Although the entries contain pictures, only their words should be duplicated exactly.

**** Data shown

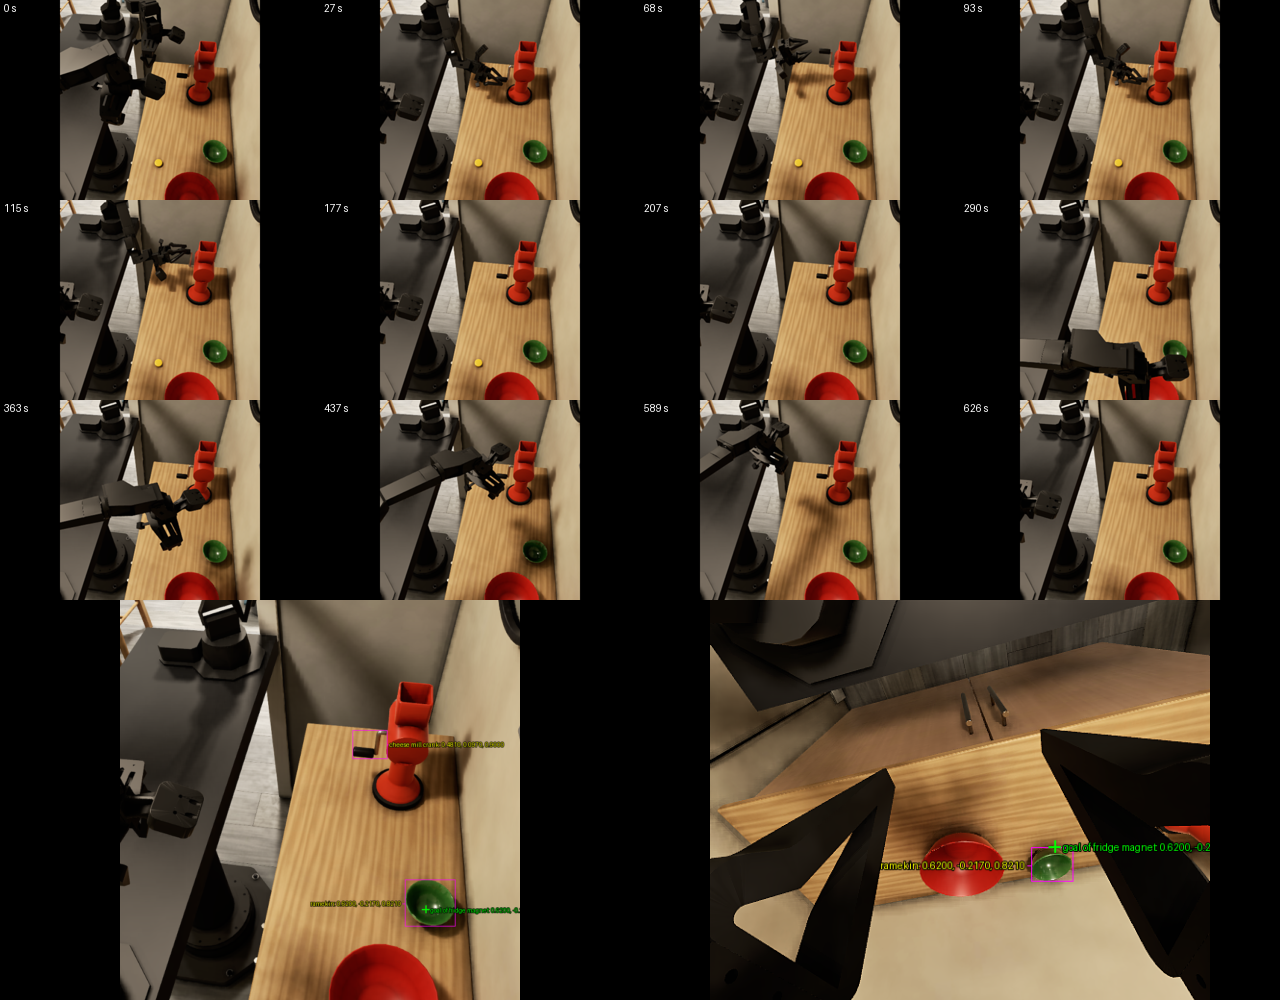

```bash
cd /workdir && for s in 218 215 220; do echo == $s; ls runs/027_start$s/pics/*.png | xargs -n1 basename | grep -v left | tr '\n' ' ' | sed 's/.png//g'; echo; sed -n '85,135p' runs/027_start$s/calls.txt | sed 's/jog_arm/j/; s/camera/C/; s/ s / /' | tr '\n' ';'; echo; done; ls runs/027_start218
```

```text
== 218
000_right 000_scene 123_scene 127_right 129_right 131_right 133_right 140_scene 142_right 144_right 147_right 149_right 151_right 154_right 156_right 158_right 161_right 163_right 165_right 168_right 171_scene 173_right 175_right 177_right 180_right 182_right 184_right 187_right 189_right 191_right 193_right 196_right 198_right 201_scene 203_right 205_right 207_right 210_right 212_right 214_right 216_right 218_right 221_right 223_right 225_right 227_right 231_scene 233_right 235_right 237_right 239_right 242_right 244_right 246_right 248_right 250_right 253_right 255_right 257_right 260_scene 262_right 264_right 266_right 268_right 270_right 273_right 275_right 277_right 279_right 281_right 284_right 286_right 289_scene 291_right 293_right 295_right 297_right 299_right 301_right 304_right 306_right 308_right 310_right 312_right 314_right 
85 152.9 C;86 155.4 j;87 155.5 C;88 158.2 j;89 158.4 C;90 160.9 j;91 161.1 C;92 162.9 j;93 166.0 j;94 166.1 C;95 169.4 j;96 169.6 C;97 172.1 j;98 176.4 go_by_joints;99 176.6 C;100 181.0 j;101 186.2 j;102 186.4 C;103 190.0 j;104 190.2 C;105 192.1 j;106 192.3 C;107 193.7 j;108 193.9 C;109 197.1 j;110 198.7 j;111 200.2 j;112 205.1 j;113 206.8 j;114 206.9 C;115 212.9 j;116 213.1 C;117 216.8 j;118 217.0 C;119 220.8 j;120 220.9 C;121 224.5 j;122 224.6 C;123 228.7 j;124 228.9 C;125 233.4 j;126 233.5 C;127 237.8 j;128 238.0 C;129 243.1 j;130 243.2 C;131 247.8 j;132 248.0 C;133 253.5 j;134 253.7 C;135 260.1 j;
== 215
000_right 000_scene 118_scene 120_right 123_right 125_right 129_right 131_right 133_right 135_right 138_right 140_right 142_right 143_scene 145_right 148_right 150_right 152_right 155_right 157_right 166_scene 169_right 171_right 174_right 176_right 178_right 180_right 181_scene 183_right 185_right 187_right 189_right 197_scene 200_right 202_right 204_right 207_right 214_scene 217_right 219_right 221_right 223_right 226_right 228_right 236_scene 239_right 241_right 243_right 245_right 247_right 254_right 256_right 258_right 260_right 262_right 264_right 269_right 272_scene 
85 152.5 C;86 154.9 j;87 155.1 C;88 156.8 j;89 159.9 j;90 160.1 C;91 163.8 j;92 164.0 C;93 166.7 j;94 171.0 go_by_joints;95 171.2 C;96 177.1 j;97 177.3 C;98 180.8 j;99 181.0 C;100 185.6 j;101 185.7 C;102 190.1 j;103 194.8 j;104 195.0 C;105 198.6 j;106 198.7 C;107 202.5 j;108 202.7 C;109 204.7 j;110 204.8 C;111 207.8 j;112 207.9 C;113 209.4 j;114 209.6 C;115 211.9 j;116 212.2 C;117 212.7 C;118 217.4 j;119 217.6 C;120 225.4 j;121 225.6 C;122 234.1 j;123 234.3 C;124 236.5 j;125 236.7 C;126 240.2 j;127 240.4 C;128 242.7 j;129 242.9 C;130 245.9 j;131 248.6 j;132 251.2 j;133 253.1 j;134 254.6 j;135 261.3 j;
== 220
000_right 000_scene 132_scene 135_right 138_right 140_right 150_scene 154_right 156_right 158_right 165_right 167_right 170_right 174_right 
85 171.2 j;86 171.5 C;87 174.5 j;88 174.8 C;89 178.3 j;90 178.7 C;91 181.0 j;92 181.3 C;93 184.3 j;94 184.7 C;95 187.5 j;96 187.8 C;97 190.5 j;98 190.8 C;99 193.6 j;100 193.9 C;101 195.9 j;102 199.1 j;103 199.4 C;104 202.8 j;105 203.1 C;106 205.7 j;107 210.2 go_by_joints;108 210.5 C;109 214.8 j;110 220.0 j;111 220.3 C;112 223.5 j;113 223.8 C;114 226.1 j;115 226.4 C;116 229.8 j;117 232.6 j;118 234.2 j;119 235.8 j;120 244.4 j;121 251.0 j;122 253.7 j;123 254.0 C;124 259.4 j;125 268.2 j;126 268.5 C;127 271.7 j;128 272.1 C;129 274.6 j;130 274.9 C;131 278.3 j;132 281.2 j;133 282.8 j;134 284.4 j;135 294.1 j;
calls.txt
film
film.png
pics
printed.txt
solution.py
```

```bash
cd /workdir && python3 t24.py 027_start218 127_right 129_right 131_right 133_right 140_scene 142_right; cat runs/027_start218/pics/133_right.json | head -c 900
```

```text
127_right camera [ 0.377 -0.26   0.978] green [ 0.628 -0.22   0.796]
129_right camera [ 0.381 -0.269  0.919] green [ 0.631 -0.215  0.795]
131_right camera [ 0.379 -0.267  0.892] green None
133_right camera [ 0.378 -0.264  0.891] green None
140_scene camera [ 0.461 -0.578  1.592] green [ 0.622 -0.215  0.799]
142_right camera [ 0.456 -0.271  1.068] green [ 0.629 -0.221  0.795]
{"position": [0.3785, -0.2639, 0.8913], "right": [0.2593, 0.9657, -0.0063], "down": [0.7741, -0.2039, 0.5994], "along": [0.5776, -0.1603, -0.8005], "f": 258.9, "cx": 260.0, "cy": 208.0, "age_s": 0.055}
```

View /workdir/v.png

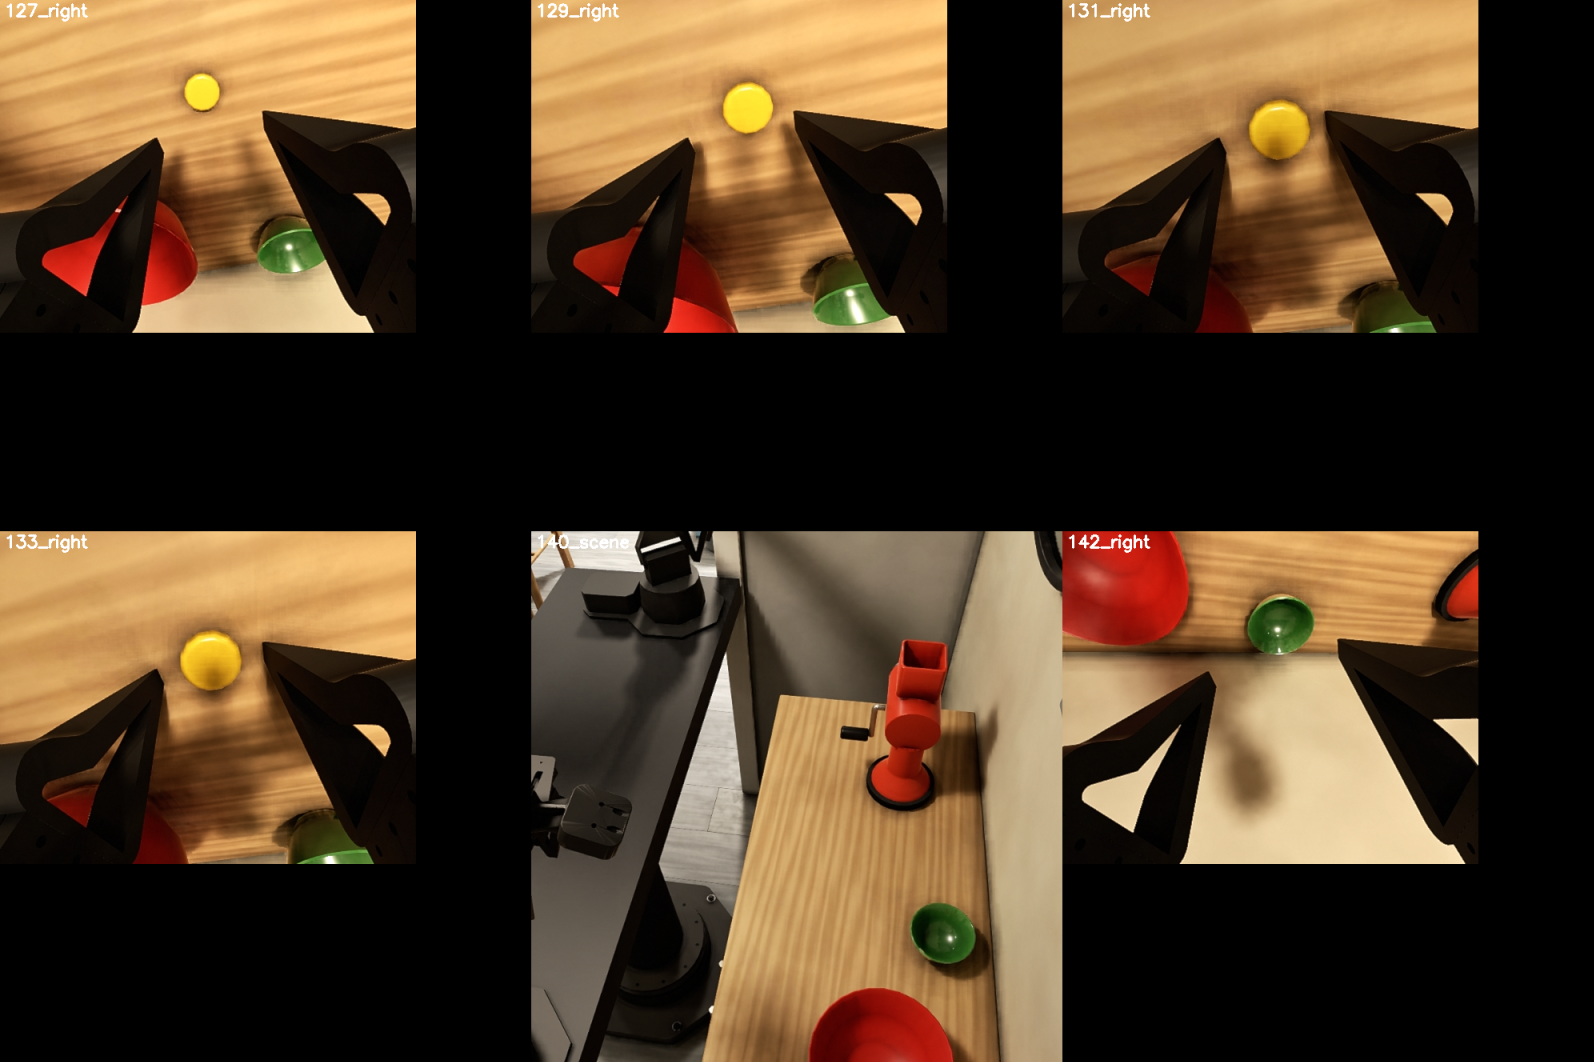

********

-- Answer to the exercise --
```bash
cd /workdir && for s in 218 215 220; do echo == $s; ls runs/027_start$s/pics/*.png | xargs -n1 basename | grep -v left | tr '\n' ' ' | sed 's/.png//g'; echo; sed -n '85,135p' runs/027_start$s/calls.txt | sed 's/jog_arm/j/; s/camera/C/; s/ s / /' | tr '\n' ';'; echo; done; ls runs/027_start218
```

```text
== 218
000_right 000_scene 123_scene 127_right 129_right 131_right 133_right 140_scene 142_right 144_right 147_right 149_right 151_right 154_right 156_right 158_right 161_right 163_right 165_right 168_right 171_scene 173_right 175_right 177_right 180_right 182_right 184_right 187_right 189_right 191_right 193_right 196_right 198_right 201_scene 203_right 205_right 207_right 210_right 212_right 214_right 216_right 218_right 221_right 223_right 225_right 227_right 231_scene 233_right 235_right 237_right 239_right 242_right 244_right 246_right 248_right 250_right 253_right 255_right 257_right 260_scene 262_right 264_right 266_right 268_right 270_right 273_right 275_right 277_right 279_right 281_right 284_right 286_right 289_scene 291_right 293_right 295_right 297_right 299_right 301_right 304_right 306_right 308_right 310_right 312_right 314_right 
85 152.9 C;86 155.4 j;87 155.5 C;88 158.2 j;89 158.4 C;90 160.9 j;91 161.1 C;92 162.9 j;93 166.0 j;94 166.1 C;95 169.4 j;96 169.6 C;97 172.1 j;98 176.4 go_by_joints;99 176.6 C;100 181.0 j;101 186.2 j;102 186.4 C;103 190.0 j;104 190.2 C;105 192.1 j;106 192.3 C;107 193.7 j;108 193.9 C;109 197.1 j;110 198.7 j;111 200.2 j;112 205.1 j;113 206.8 j;114 206.9 C;115 212.9 j;116 213.1 C;117 216.8 j;118 217.0 C;119 220.8 j;120 220.9 C;121 224.5 j;122 224.6 C;123 228.7 j;124 228.9 C;125 233.4 j;126 233.5 C;127 237.8 j;128 238.0 C;129 243.1 j;130 243.2 C;131 247.8 j;132 248.0 C;133 253.5 j;134 253.7 C;135 260.1 j;
== 215
000_right 000_scene 118_scene 120_right 123_right 125_right 129_right 131_right 133_right 135_right 138_right 140_right 142_right 143_scene 145_right 148_right 150_right 152_right 155_right 157_right 166_scene 169_right 171_right 174_right 176_right 178_right 180_right 181_scene 183_right 185_right 187_right 189_right 197_scene 200_right 202_right 204_right 207_right 214_scene 217_right 219_right 221_right 223_right 226_right 228_right 236_scene 239_right 241_right 243_right 245_right 247_right 254_right 256_right 258_right 260_right 262_right 264_right 269_right 272_scene 
85 152.5 C;86 154.9 j;87 155.1 C;88 156.8 j;89 159.9 j;90 160.1 C;91 163.8 j;92 164.0 C;93 166.7 j;94 171.0 go_by_joints;95 171.2 C;96 177.1 j;97 177.3 C;98 180.8 j;99 181.0 C;100 185.6 j;101 185.7 C;102 190.1 j;103 194.8 j;104 195.0 C;105 198.6 j;106 198.7 C;107 202.5 j;108 202.7 C;109 204.7 j;110 204.8 C;111 207.8 j;112 207.9 C;113 209.4 j;114 209.6 C;115 211.9 j;116 212.2 C;117 212.7 C;118 217.4 j;119 217.6 C;120 225.4 j;121 225.6 C;122 234.1 j;123 234.3 C;124 236.5 j;125 236.7 C;126 240.2 j;127 240.4 C;128 242.7 j;129 242.9 C;130 245.9 j;131 248.6 j;132 251.2 j;133 253.1 j;134 254.6 j;135 261.3 j;
== 220
000_right 000_scene 132_scene 135_right 138_right 140_right 150_scene 154_right 156_right 158_right 165_right 167_right 170_right 174_right 
85 171.2 j;86 171.5 C;87 174.5 j;88 174.8 C;89 178.3 j;90 178.7 C;91 181.0 j;92 181.3 C;93 184.3 j;94 184.7 C;95 187.5 j;96 187.8 C;97 190.5 j;98 190.8 C;99 193.6 j;100 193.9 C;101 195.9 j;102 199.1 j;103 199.4 C;104 202.8 j;105 203.1 C;106 205.7 j;107 210.2 go_by_joints;108 210.5 C;109 214.8 j;110 220.0 j;111 220.3 C;112 223.5 j;113 223.8 C;114 226.1 j;115 226.4 C;116 229.8 j;117 232.6 j;118 234.2 j;119 235.8 j;120 244.4 j;121 251.0 j;122 253.7 j;123 254.0 C;124 259.4 j;125 268.2 j;126 268.5 C;127 271.7 j;128 272.1 C;129 274.6 j;130 274.9 C;131 278.3 j;132 281.2 j;133 282.8 j;134 284.4 j;135 294.1 j;
calls.txt
film
film.png
pics
printed.txt
solution.py
```

```bash
cd /workdir && python3 t24.py 027_start218 127_right 129_right 131_right 133_right 140_scene 142_right; cat runs/027_start218/pics/133_right.json | head -c 900
```

```text
127_right camera [ 0.377 -0.26   0.978] green [ 0.628 -0.22   0.796]
129_right camera [ 0.381 -0.269  0.919] green [ 0.631 -0.215  0.795]
131_right camera [ 0.379 -0.267  0.892] green None
133_right camera [ 0.378 -0.264  0.891] green None
140_scene camera [ 0.461 -0.578  1.592] green [ 0.622 -0.215  0.799]
142_right camera [ 0.456 -0.271  1.068] green [ 0.629 -0.221  0.795]
{"position": [0.3785, -0.2639, 0.8913], "right": [0.2593, 0.9657, -0.0063], "down": [0.7741, -0.2039, 0.5994], "along": [0.5776, -0.1603, -0.8005], "f": 258.9, "cx": 260.0, "cy": 208.0, "age_s": 0.055}
```

View /workdir/v.png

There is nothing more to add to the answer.